3 Tips for a Better Pot Roast
Pot roast is a classic American meal, one of those hearty dishes that is particularly great when it's cold, grey, or sleeting outside. It tastes even better the next day, doesn't require any special equipment, and can be endlessly adapted to whatever makes you happiest to eat. It's a pretty easy recipe to make, too, a one-pot wonder that doesn't ask you to use every dish in your kitchen. Here are a few things that'll help guarantee the success of your pot roast.
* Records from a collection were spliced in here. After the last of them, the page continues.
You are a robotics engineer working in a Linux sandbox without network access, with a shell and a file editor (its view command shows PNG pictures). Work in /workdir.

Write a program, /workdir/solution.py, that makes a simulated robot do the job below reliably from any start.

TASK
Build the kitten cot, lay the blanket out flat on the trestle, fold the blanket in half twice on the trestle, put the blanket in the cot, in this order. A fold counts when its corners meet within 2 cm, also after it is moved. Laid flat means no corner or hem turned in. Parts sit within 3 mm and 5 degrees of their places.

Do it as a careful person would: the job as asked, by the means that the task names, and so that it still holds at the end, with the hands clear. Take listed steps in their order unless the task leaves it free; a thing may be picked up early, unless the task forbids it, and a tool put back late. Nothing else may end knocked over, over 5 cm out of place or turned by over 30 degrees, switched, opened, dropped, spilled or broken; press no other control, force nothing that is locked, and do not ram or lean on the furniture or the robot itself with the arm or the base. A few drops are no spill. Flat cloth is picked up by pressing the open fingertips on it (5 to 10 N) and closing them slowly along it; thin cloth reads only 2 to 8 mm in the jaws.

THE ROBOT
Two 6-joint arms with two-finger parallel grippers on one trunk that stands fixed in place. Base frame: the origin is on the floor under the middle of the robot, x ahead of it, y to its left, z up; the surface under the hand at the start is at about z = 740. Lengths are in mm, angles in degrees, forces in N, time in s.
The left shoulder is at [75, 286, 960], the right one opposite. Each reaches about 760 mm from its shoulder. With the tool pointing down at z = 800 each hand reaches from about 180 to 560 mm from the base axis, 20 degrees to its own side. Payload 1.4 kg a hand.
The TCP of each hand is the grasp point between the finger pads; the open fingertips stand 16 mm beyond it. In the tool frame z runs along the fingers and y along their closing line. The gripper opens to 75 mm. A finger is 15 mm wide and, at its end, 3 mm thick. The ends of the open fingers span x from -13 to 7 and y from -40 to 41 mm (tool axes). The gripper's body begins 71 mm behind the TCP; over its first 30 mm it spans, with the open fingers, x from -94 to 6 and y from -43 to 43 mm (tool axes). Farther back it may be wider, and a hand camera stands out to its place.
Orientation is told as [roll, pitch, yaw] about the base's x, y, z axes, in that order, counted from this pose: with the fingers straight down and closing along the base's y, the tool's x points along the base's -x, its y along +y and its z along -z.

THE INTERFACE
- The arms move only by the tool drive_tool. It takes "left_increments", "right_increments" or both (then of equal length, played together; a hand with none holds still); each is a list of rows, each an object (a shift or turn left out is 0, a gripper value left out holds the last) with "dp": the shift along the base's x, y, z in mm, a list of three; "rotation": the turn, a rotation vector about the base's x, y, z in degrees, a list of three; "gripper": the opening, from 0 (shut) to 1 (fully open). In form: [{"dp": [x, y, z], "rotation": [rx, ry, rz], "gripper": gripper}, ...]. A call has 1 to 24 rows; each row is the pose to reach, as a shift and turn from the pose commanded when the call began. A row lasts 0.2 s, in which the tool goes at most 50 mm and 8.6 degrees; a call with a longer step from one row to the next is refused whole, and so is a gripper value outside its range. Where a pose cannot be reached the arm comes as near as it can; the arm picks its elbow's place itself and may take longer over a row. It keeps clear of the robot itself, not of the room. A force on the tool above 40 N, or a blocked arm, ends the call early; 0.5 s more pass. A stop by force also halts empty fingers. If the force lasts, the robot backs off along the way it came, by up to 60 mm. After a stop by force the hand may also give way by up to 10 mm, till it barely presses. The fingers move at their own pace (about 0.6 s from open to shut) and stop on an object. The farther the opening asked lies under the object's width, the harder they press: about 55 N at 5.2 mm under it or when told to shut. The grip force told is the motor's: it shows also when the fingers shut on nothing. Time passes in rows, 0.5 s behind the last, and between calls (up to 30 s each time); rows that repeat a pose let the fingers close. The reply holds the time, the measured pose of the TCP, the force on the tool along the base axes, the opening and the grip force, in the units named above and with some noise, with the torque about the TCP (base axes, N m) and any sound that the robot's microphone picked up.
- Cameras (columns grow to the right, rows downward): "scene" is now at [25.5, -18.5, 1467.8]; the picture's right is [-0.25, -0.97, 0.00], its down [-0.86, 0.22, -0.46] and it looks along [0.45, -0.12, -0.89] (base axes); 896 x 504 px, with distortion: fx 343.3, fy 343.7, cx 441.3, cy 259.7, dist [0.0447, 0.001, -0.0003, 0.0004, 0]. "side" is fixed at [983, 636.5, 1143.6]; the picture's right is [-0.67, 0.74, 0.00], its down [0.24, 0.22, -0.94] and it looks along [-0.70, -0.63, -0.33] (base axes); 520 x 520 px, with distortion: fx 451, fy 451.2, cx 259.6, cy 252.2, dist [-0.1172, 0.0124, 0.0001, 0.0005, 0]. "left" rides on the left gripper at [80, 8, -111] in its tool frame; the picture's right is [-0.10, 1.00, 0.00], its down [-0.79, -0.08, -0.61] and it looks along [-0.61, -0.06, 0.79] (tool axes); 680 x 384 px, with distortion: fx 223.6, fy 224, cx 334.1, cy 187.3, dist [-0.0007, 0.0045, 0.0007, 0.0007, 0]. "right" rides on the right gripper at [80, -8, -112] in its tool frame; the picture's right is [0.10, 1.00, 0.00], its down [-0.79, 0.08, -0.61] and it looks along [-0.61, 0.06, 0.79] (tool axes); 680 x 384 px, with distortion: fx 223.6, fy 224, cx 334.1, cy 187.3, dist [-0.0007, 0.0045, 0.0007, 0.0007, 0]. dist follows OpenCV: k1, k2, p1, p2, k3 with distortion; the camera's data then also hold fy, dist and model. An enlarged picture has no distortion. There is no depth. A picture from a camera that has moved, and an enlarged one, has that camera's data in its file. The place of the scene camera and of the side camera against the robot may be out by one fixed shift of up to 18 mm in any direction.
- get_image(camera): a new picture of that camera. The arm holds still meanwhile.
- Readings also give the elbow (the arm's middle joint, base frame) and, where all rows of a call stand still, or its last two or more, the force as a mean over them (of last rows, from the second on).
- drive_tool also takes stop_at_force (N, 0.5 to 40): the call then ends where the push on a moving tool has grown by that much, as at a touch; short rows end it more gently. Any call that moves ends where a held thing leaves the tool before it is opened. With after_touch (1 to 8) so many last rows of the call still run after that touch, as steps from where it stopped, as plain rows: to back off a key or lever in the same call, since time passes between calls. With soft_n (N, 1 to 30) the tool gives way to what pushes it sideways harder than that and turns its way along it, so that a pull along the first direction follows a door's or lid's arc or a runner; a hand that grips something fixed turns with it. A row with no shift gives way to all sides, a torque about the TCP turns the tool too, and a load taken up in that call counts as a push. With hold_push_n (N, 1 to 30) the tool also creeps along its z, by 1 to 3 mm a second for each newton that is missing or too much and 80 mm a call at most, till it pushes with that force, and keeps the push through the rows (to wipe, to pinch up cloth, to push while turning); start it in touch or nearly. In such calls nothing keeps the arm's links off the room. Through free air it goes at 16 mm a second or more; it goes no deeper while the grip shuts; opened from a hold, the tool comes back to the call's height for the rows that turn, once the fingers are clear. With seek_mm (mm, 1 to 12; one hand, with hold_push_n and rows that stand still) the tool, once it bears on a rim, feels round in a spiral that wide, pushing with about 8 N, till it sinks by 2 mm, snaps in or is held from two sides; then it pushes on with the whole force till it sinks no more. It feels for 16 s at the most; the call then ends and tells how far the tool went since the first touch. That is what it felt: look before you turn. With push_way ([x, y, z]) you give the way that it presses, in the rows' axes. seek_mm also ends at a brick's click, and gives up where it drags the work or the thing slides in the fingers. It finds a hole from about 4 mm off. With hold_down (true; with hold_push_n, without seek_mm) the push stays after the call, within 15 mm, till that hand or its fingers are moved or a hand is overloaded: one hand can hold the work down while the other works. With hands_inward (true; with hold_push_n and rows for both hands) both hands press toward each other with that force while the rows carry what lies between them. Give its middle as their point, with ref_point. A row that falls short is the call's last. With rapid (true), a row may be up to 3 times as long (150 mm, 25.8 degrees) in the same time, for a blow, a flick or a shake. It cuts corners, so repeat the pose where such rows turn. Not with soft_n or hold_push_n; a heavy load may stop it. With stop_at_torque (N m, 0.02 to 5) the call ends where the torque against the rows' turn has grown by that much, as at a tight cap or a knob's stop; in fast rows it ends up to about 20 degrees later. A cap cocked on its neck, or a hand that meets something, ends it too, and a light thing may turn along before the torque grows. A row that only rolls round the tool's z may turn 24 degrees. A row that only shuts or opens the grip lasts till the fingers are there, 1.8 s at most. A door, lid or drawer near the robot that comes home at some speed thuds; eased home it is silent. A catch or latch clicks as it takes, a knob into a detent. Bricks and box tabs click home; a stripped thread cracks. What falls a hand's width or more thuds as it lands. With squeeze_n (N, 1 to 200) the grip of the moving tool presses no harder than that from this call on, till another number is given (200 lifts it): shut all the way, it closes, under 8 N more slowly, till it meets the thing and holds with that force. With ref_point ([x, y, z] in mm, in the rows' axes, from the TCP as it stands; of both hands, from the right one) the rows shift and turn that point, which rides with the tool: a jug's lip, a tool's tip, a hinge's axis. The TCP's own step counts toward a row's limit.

Don't Skimp on Browning Your Meat
Yes, it feels like an annoying extra step to sear your roast before you put it in the pot with the broth and wine to simmer. Afer all, you're going to be cooking that roast plenty, and those extra couple minutes on the pan aren't doing that much for the done-ness of the meat. (And you're choosing an inexpensive cut of meat for pot roast, right? Because that's the first step—use something with connective tissue, save your steak money for a ribeye.) But searing the meat before you add the liquid is key to developing flavor here, since otherwise the meat is just going to get gently simmered. The browned bits you get from searing the meat make all the difference. Just make sure you don't burn the meat or let those browned bits get too black, or they'll give the roast a bitter, unpleasant flavor.
WATCH: How to Make Classic Beef Pot Roast
Bring Everything to a Simmer Before Sticking It In the Oven
You want your pot roast to cook evenly, so if you're going the Dutch oven route rather than the slow cooker, you want to make sure that everything gets up to a simmer on the stovetop before transferring the pot to the oven. Why? Because if you put the pot in the oven before that, the liquid can take a long time to get up to a simmer, meaning that your pot roast will take a lot longer to cook.
Thicken the Broth at the End for a Really Saucey Roast
Once you're finished cooking your pot roast, the cooking liquid is going to be really delicious. But if it's a little bit thin for your liking, don't worry—you can easily thicken it up. Just mash together a couple of tablespoons of flour with a couple of tablespoons of butter, a mixture called beurre manie in French cooking, and stir in a small amount at a time into the simmering liquid until you get your desired consistency.